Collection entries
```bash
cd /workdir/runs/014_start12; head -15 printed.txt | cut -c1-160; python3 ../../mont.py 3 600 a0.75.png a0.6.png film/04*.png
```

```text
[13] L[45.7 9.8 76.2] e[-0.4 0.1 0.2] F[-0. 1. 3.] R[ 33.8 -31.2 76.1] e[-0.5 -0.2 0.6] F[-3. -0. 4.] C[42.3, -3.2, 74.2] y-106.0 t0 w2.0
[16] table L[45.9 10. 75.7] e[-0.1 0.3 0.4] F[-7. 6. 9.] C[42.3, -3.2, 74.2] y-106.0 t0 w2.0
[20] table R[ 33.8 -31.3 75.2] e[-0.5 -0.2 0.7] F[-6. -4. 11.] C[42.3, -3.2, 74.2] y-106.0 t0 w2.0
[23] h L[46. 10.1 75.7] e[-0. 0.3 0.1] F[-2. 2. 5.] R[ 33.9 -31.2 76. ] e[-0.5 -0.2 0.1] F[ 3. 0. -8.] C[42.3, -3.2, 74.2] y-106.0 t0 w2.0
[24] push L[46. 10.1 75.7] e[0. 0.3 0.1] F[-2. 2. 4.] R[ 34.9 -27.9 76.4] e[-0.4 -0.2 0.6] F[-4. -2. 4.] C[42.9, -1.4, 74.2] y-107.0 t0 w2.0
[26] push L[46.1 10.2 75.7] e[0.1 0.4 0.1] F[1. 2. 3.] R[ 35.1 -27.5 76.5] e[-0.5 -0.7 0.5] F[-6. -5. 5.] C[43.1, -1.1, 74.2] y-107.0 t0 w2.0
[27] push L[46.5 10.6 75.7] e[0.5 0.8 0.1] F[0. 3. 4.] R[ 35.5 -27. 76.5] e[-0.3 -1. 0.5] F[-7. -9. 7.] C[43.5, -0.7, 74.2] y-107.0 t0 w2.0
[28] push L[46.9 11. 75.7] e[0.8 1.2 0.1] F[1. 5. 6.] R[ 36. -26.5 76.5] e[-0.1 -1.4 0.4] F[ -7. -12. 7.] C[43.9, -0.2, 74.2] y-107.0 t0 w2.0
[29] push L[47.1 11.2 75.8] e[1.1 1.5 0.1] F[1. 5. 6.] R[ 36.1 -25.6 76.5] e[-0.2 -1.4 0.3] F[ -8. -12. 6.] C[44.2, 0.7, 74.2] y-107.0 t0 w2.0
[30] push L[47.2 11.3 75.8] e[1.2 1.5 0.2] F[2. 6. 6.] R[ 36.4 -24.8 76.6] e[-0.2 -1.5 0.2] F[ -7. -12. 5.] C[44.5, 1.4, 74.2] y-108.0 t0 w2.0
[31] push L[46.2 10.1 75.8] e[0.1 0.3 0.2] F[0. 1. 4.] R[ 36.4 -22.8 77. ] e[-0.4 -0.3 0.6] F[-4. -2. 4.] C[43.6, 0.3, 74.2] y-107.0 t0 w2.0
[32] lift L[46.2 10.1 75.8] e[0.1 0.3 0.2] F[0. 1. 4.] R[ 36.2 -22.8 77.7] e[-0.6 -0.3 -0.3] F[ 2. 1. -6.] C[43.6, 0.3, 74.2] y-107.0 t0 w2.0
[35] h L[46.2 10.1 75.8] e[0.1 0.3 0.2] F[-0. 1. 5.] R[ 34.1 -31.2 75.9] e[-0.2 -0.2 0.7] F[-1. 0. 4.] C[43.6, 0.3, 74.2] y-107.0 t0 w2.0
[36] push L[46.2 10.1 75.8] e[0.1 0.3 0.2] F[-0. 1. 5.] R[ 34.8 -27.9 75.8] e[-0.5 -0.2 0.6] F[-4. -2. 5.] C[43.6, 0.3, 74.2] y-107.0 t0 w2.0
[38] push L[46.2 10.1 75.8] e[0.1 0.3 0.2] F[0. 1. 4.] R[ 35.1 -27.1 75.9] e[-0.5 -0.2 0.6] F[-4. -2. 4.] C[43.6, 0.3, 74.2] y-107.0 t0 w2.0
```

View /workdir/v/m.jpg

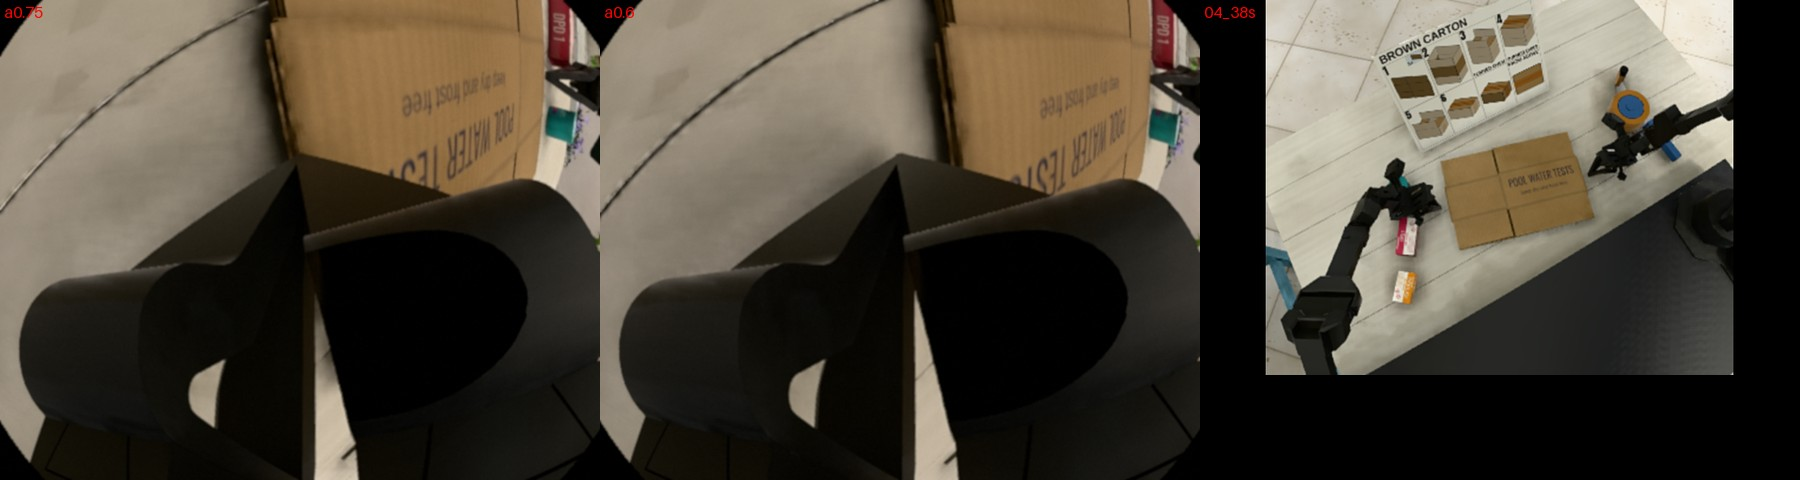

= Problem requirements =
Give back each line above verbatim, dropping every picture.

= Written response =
```bash
cd /workdir/runs/014_start12; head -15 printed.txt | cut -c1-160; python3 ../../mont.py 3 600 a0.75.png a0.6.png film/04*.png
```

```text
[13] L[45.7 9.8 76.2] e[-0.4 0.1 0.2] F[-0. 1. 3.] R[ 33.8 -31.2 76.1] e[-0.5 -0.2 0.6] F[-3. -0. 4.] C[42.3, -3.2, 74.2] y-106.0 t0 w2.0
[16] table L[45.9 10. 75.7] e[-0.1 0.3 0.4] F[-7. 6. 9.] C[42.3, -3.2, 74.2] y-106.0 t0 w2.0
[20] table R[ 33.8 -31.3 75.2] e[-0.5 -0.2 0.7] F[-6. -4. 11.] C[42.3, -3.2, 74.2] y-106.0 t0 w2.0
[23] h L[46. 10.1 75.7] e[-0. 0.3 0.1] F[-2. 2. 5.] R[ 33.9 -31.2 76. ] e[-0.5 -0.2 0.1] F[ 3. 0. -8.] C[42.3, -3.2, 74.2] y-106.0 t0 w2.0
[24] push L[46. 10.1 75.7] e[0. 0.3 0.1] F[-2. 2. 4.] R[ 34.9 -27.9 76.4] e[-0.4 -0.2 0.6] F[-4. -2. 4.] C[42.9, -1.4, 74.2] y-107.0 t0 w2.0
[26] push L[46.1 10.2 75.7] e[0.1 0.4 0.1] F[1. 2. 3.] R[ 35.1 -27.5 76.5] e[-0.5 -0.7 0.5] F[-6. -5. 5.] C[43.1, -1.1, 74.2] y-107.0 t0 w2.0
[27] push L[46.5 10.6 75.7] e[0.5 0.8 0.1] F[0. 3. 4.] R[ 35.5 -27. 76.5] e[-0.3 -1. 0.5] F[-7. -9. 7.] C[43.5, -0.7, 74.2] y-107.0 t0 w2.0
[28] push L[46.9 11. 75.7] e[0.8 1.2 0.1] F[1. 5. 6.] R[ 36. -26.5 76.5] e[-0.1 -1.4 0.4] F[ -7. -12. 7.] C[43.9, -0.2, 74.2] y-107.0 t0 w2.0
[29] push L[47.1 11.2 75.8] e[1.1 1.5 0.1] F[1. 5. 6.] R[ 36.1 -25.6 76.5] e[-0.2 -1.4 0.3] F[ -8. -12. 6.] C[44.2, 0.7, 74.2] y-107.0 t0 w2.0
[30] push L[47.2 11.3 75.8] e[1.2 1.5 0.2] F[2. 6. 6.] R[ 36.4 -24.8 76.6] e[-0.2 -1.5 0.2] F[ -7. -12. 5.] C[44.5, 1.4, 74.2] y-108.0 t0 w2.0
[31] push L[46.2 10.1 75.8] e[0.1 0.3 0.2] F[0. 1. 4.] R[ 36.4 -22.8 77. ] e[-0.4 -0.3 0.6] F[-4. -2. 4.] C[43.6, 0.3, 74.2] y-107.0 t0 w2.0
[32] lift L[46.2 10.1 75.8] e[0.1 0.3 0.2] F[0. 1. 4.] R[ 36.2 -22.8 77.7] e[-0.6 -0.3 -0.3] F[ 2. 1. -6.] C[43.6, 0.3, 74.2] y-107.0 t0 w2.0
[35] h L[46.2 10.1 75.8] e[0.1 0.3 0.2] F[-0. 1. 5.] R[ 34.1 -31.2 75.9] e[-0.2 -0.2 0.7] F[-1. 0. 4.] C[43.6, 0.3, 74.2] y-107.0 t0 w2.0
[36] push L[46.2 10.1 75.8] e[0.1 0.3 0.2] F[-0. 1. 5.] R[ 34.8 -27.9 75.8] e[-0.5 -0.2 0.6] F[-4. -2. 5.] C[43.6, 0.3, 74.2] y-107.0 t0 w2.0
[38] push L[46.2 10.1 75.8] e[0.1 0.3 0.2] F[0. 1. 4.] R[ 35.1 -27.1 75.9] e[-0.5 -0.2 0.6] F[-4. -2. 4.] C[43.6, 0.3, 74.2] y-107.0 t0 w2.0
```

View /workdir/v/m.jpg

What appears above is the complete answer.